The three chapters that form the main empirical body of the book then focus on each of these peacebuilding phases in turn, analyzing case material from Cambodia, East Timor, and Afghanistan at each juncture. This phase-by-phase narrative structure, in contrast to the more typical case-by-case approach, enables scholars and practitioners to better understand how critical junctures and path dependence contribute to the overall outcome of neopatrimonial political order in post-conflict states. Chapter 3 demonstrates how internationally mediated peace settlements in Cambodia, East Timor, and Afghanistan attempted to not merely bring an end to conflict but also to resolve the problems that created conflict at the outset. Through a comparative assessment of the politics leading into and out of the conflict, it demonstrates that these settlements are best understood as conditional elite pacts that initiate a new phase of elite conflict over the construction of political order. Chapter 4 focuses squarely on the peacebuilding interventions implemented by the United Nations in tandem with domestic counterparts. Based on the notion that statebuilding and democratization are mutually reinforcing, the UN attempts to implement both simultaneously to reorient domestic politics away from conflict. The chapter shows that there are, in fact, deep contradictions between these two processes and that they undermine each other when pursued together. In the three cases, conferring legitimate power and resources upon specific domestic elites enabled them to restrict political competition and dominate the process of post-conflict institutional design. Chapter 5 addresses the neopatrimonial political order that persists in Cambodia, East Timor, and Afghanistan in the aftermath of their international interventions, examining the consequences of the institutional decisions made during the transitional governance process. Through the historical institutionalist lens, it examines how power shifts and settles through the institutional system, paying particular attention to the manner in which domestic elites operate within and convert the institutional infrastructure to their own political–economic advantage. In all three countries, the neopatrimonial equilibrium has proven unfortunately resilient in undermining the quest for rule-bound, effective, and legitimate post-conflict governance.

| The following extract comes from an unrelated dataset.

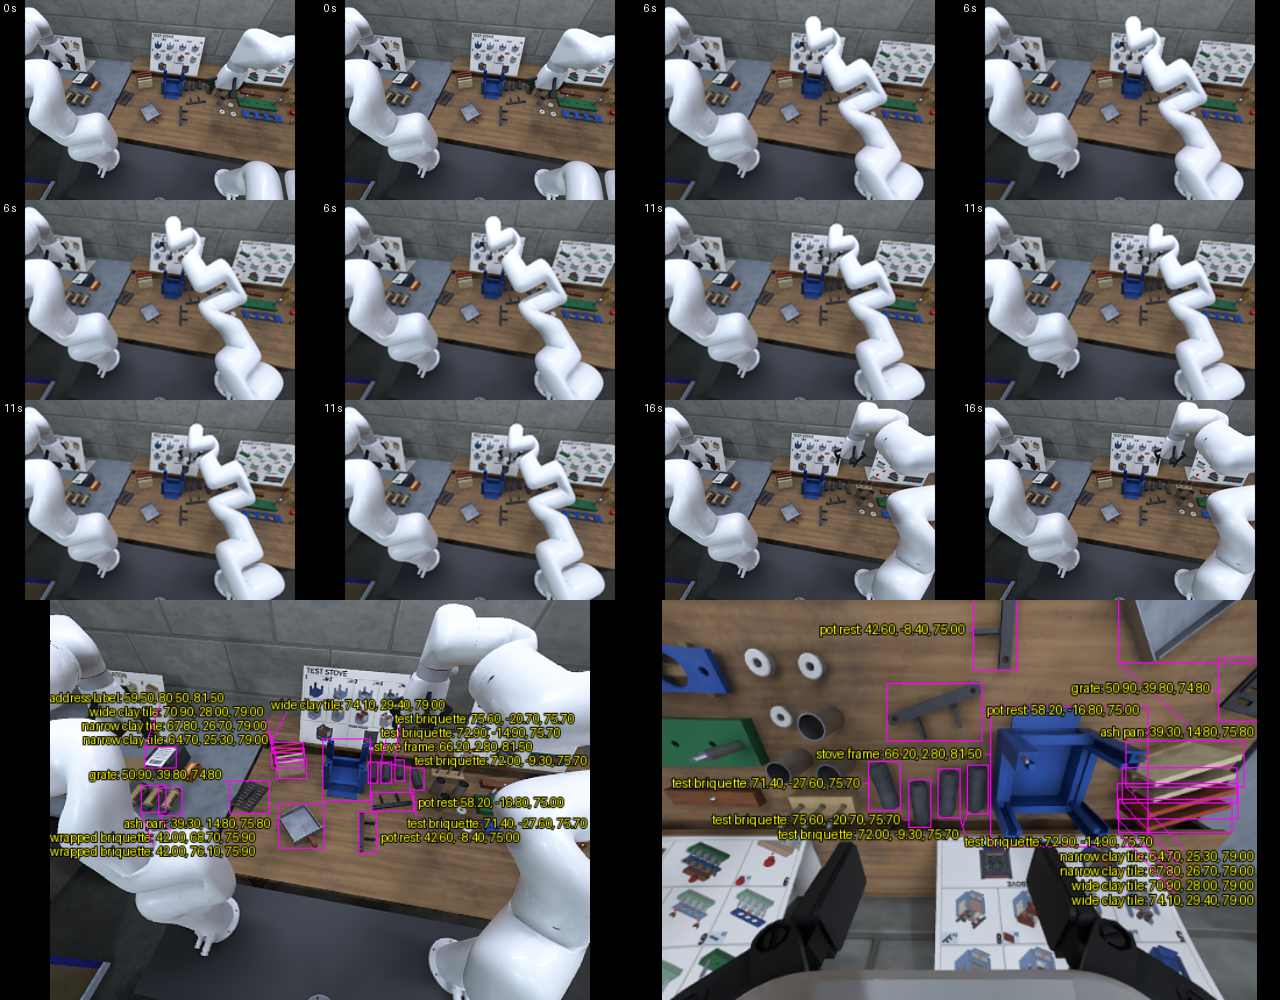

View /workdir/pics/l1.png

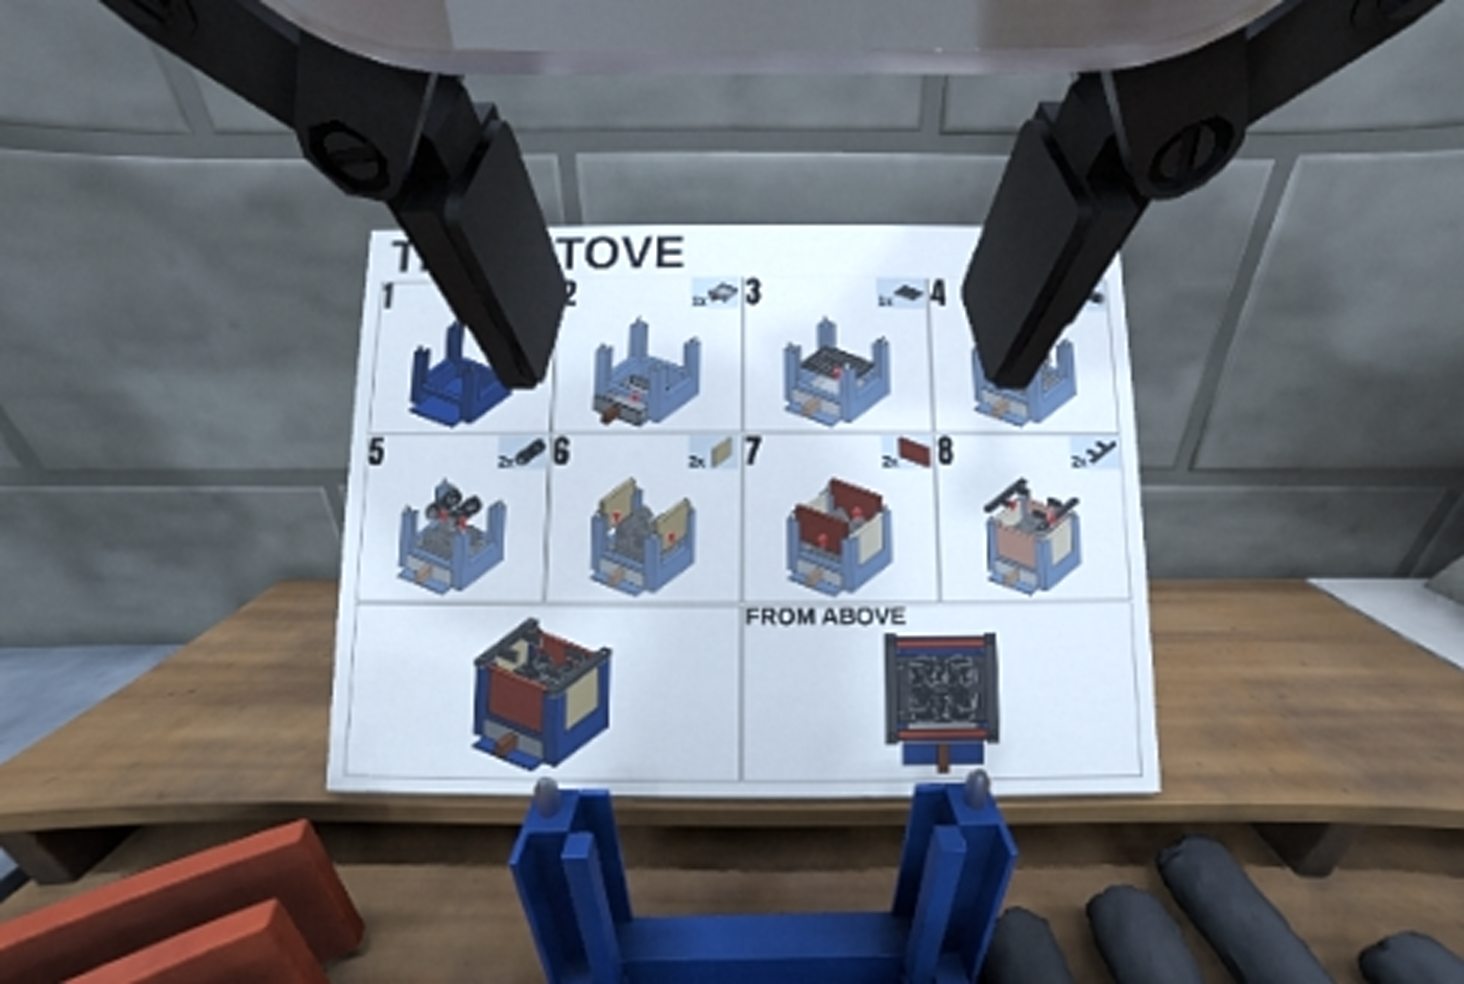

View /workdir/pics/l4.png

The conclusion reviews the key findings of the book and discusses its implications for the future practice and study of peacebuilding. It probes the validity of the argument through a brief examination of other peacebuilding interventions. The bulk of the conclusion is devoted to a discussion of how peacebuilding might be improved on the basis of the book's findings. First, it disentangles the statebuilding and democratization imperatives that have been linked together in the pursuit of transformative peacebuilding. It then offers six targeted policy implications, along with a caveat, for improving peacebuilding practice. Finally, it reflects on the implications of this book for future research on peacebuilding and other challenges facing post-conflict developing countries.

Footnotes

1 On peacekeeping and conflict cessation, see Fortna Reference Fortna2008; and Stedman, Rothchild, and Cousens Reference Stedman, Rothchild and Cousens2002. On the multiple dimensions of peacebuilding, see Jarstad and Sisk Reference Jarstad, Jarstad and Sisk2008; Paris Reference Paris2004; and Paris and Sisk Reference Paris and Sisk2009. On different types of peace operation, especially the machinery of international transitional administration, see Caplan Reference Caplan2005, Reference Caplan2012; Chesterman Reference Chesterman2004; and Tansey Reference Tansey2009. On contextual factors conditioning peacebuilding success, see Autesserre Reference Autesserre2010; Doyle and Sambanis Reference Doyle and Sambanis2006; Girod Reference Girod2015; and Howard Reference Howard2008. For policy implications, see Call Reference Call2012; Fukuyama Reference Fukuyama2004; and Ghani and Lockhart Reference Ghani and Lockhart2008.

2 Throughout this book, I refer to and discuss the country case studies in the sequence in which the peacebuilding interventions occurred. In addition, following scholarly convention, I refer to East Timor by its anglicized name, rather than by its official name, Timor-Leste.

3 Collier, Hoeffler, and Söderbom Reference Collier, Hoeffler and Söderbom2008.

5 Although low-level political violence persists in Cambodia and East Timor, their civil wars were terminated through international involvement. Afghanistan, however, remains a country in civil conflict: there, the number of battle deaths per year fell below 1,000, the typical threshold above which a conflict is identified as a war, only in 2003 and 2004; otherwise it has remained above 1,000. UCDP/PRIO Armed Conflict Dataset, as presented in Gleditsch et al. Reference Gleditsch, Wallensteen, Eriksson, Sollenberg and Strand2002; and Themnér and Wallensteen Reference Themnér and Wallensteen2014.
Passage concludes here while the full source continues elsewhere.